株価好調のベトナム市場。
現在の株価水準が割安か割高か?
少ない手がかりから推測してみます。
ベトナムの経済成長
まず、近年の経済成長率とその見通しを見てみます。
長期的には
【経済成長率】と【時価総額の増加率】
には正の相関がありそうなので。
近年の実質経済成長率の推移です。長期的に高い水準です。
※出所:ベトナムの経済成長率の推移(2013~2022年) - 世界経済のネタ帳
実質経済成長率の見通しです。
IMFによる2017年10月時点の推計。
しばしば当たりませんが、一つの目安です。
この目安によれば、6%以上の成長が続きそう。
ベトナムの時価総額と名目GDP
※出所:Global Note、Global Note、World Federation of Exchangesのデータより管理者作成
ベトナムの「時価総額」と「名目GDP」の推移です。
時価総額は2008年以降のものしか入手できなかったので、2008年以降の年末値の推移です。
まず、GDPに比べて時価総額がとても小さいのが分かります。
それでもGDPとともに時価総額が上昇してきている傾向が確認できます。
また2017年はがっつり株価が上昇、GDPとの距離を
大きく縮めている
ことも確認できます。
※出所:Global Note、Global Note、World Federation of Exchangesのデータより管理者作成
ベトナムのバフェット指標
次にバフェット指標を見てみます。
簡単なバフェット指標の説明。
バフェット指標は、投資の神様とも言われる、ウォーレン・バフェット氏が愛用しているとされる、ある国のGDPと上場株式の時価総額の総和を比べる指標をいいます。これは、ある国の株式時価総額増加率と名目GDP成長率は長期的には収斂するとの主張に基づくもので、ある国の株式相場に急落の可能性は高まっていないか、あるいは逆に売り込まれすぎていないかを見る場合に使われます。
※引用元:金融情報サイト「バフェット指標」
具体的には
◎バフェット指標=ある国の時価総額÷名目GDP
です。ここでの時価総額は市場規模をさします。
名目GDPは経済規模のことでもあるので、
◎バフェット指標=市場規模÷経済規模
です。
※時価総額の説明→【世界時価総額】で株式の割安割高を探る【ダイジェスト版】
※GDPの説明→金融情報サイト「GDP」
バフェット指標は株式の割安割高を判断する
一つの目安
として使われることがあります。
ベトナムのバフェット指標を見てみます。
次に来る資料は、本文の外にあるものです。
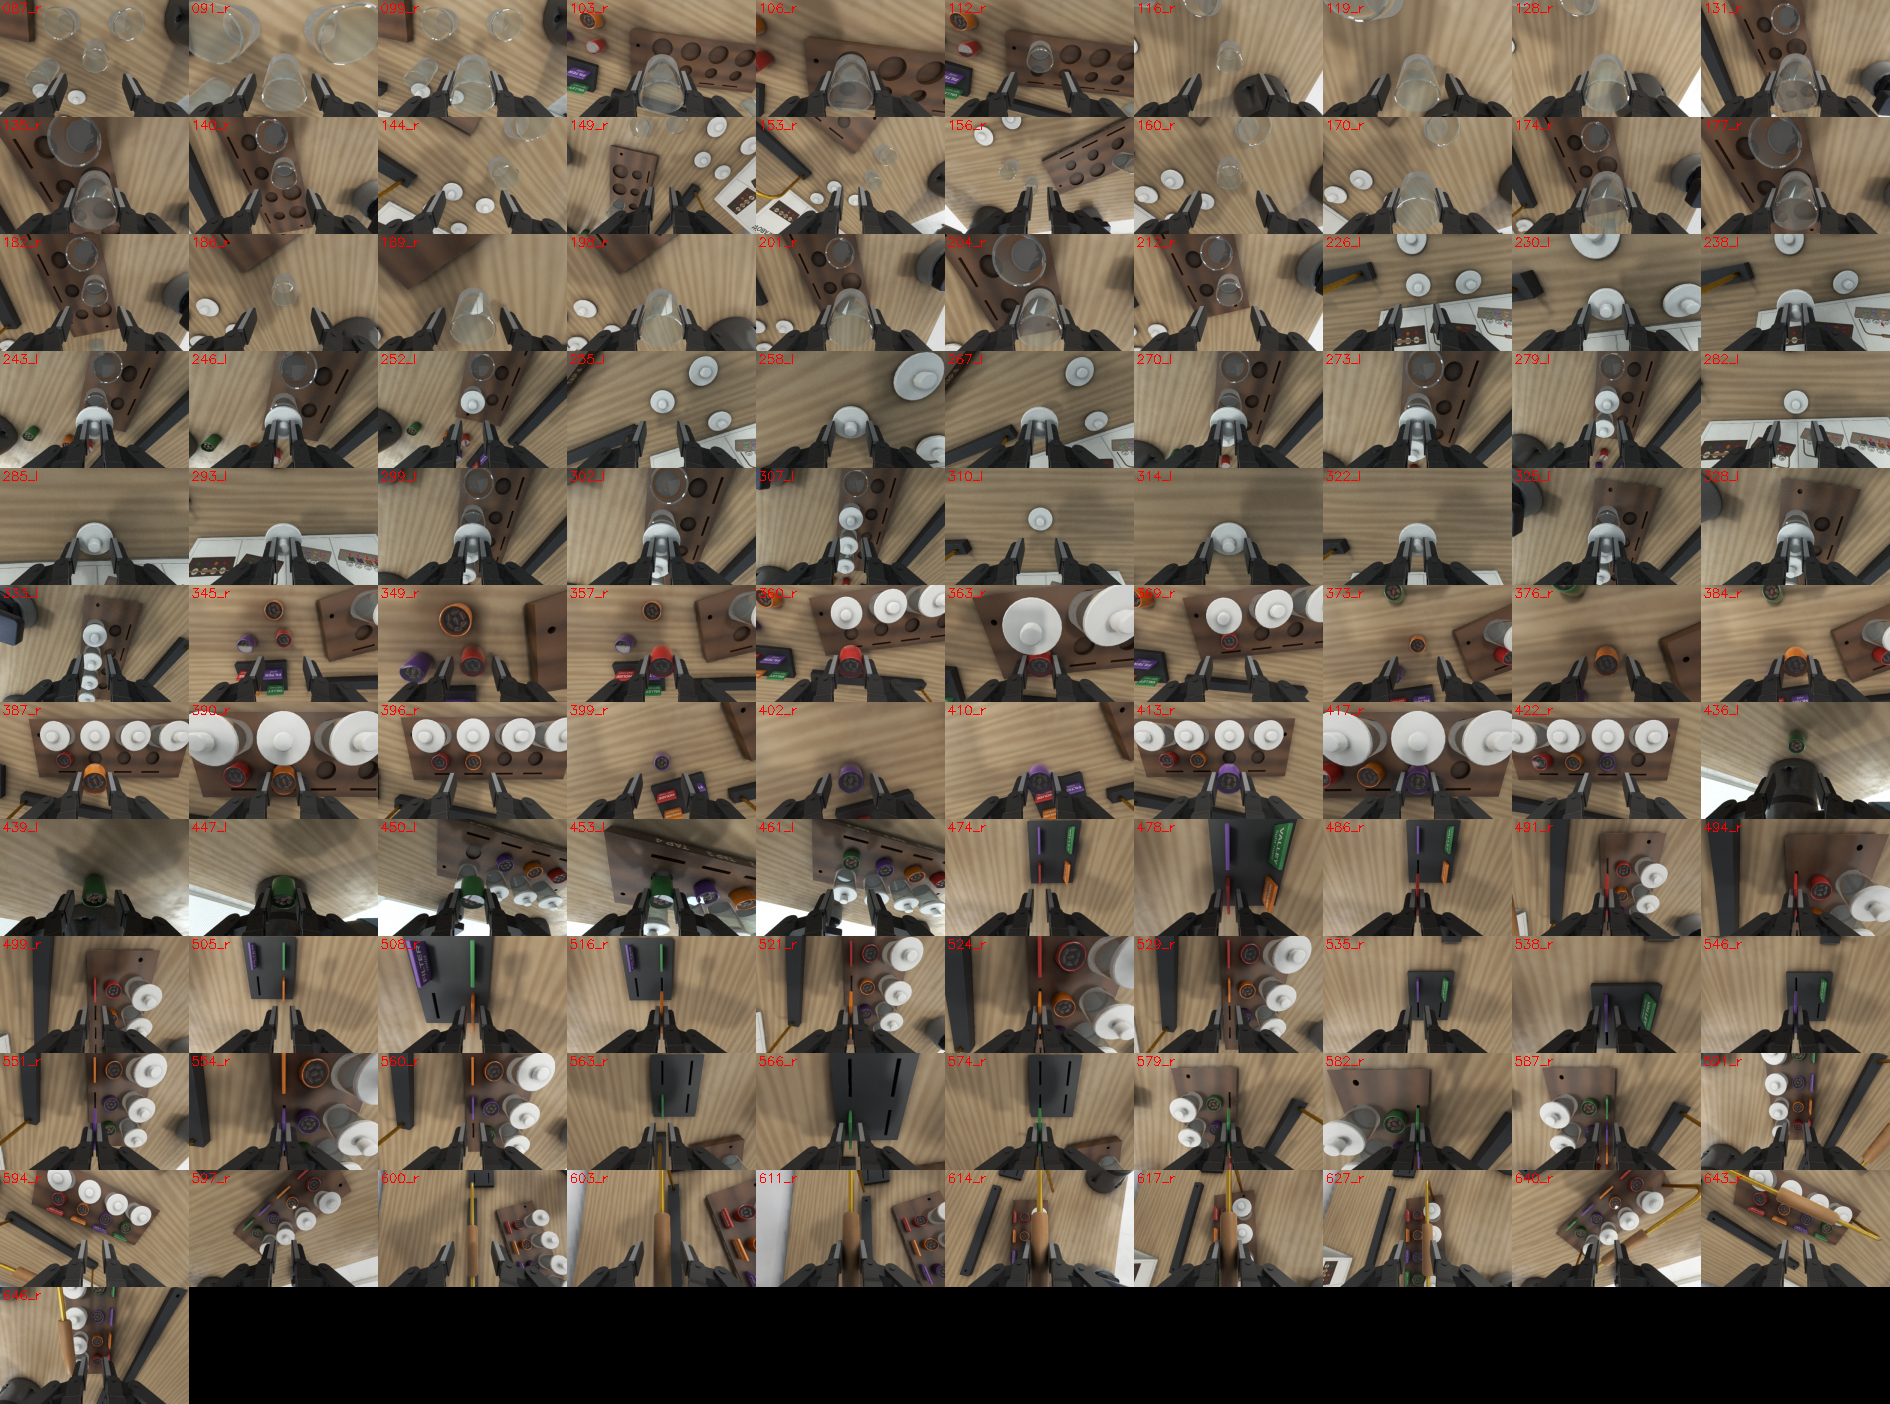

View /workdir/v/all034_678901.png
※出所:Global Note、Global Note、World Federation of Exchangesのデータより管理者作成
2008年末、リーマンショック後の世界的に株式が割安だった頃、ベトナムのバフェット指標は、
0.1
程度でした。
時価総額がGDPの10%程度しかない、市場規模(時価総額)が経済規模(名目GDP)に比べて極めて小さい状態だったといえます。
その後、株価はリバウンドし時価総額はGDPの25%程度まで上昇しますが、欧州債務危機などもありまた15%程度まで低下。
2016年にようやく30%超え、超えたと思ったら2017年は一気に
0.6
近くまで急上昇。
現在のベトナム株式市場の活況がうかがえます。
※出所:Global Note、Global Note、World Federation of Exchangesのデータより管理者作成
ベトナムの株価は割安か?
バフェット指標を見る限り、個人的には現在の「0.6」程度の水準は過去からの推移を重視すると、
少なくとも割安ではなさそう
と推測します。
もし、今後、世界的なリスクオフ相場が来れば、ベトナムのバフェット指標は
0.4以下
場合によっては
0.15~0.3
程度まで急落するかもしれません。
もちろんリスクオフ相場が来ず、今の勢いで伸びていく可能性も十分あります。
わたしの投資スタンスにしっくりくる、個人的な意見に過ぎません。
おわりに
ベトナムの時価総額は2017年12月末で1265億ドル程度、1ドル110円とすると、ざっと
14兆円
です。
米国の時価総額は、ニューヨーク市場とナスダックを足すと、2017.12月末で約32.1兆ドル、ざっと3530兆円。
ベトナムの250倍以上になります。
また14兆円という数字は、トヨタ自動車の時価総額(約25兆円)に遠く及ばず、三菱UFJフィナンシャル・グループ(約12兆円)より少し多いくらいの金額です。
「小さいから悪い、だめだ」といいたいわけでなく、短期的なベトナム株ブーム、盛り上がりで少し多めの資金が一気に入って、その後一気に抜けることがあれば、ベトナム市場の変動は大きくなりやすく、思わぬ変動でパニクらない心の準備は必要かと思われます。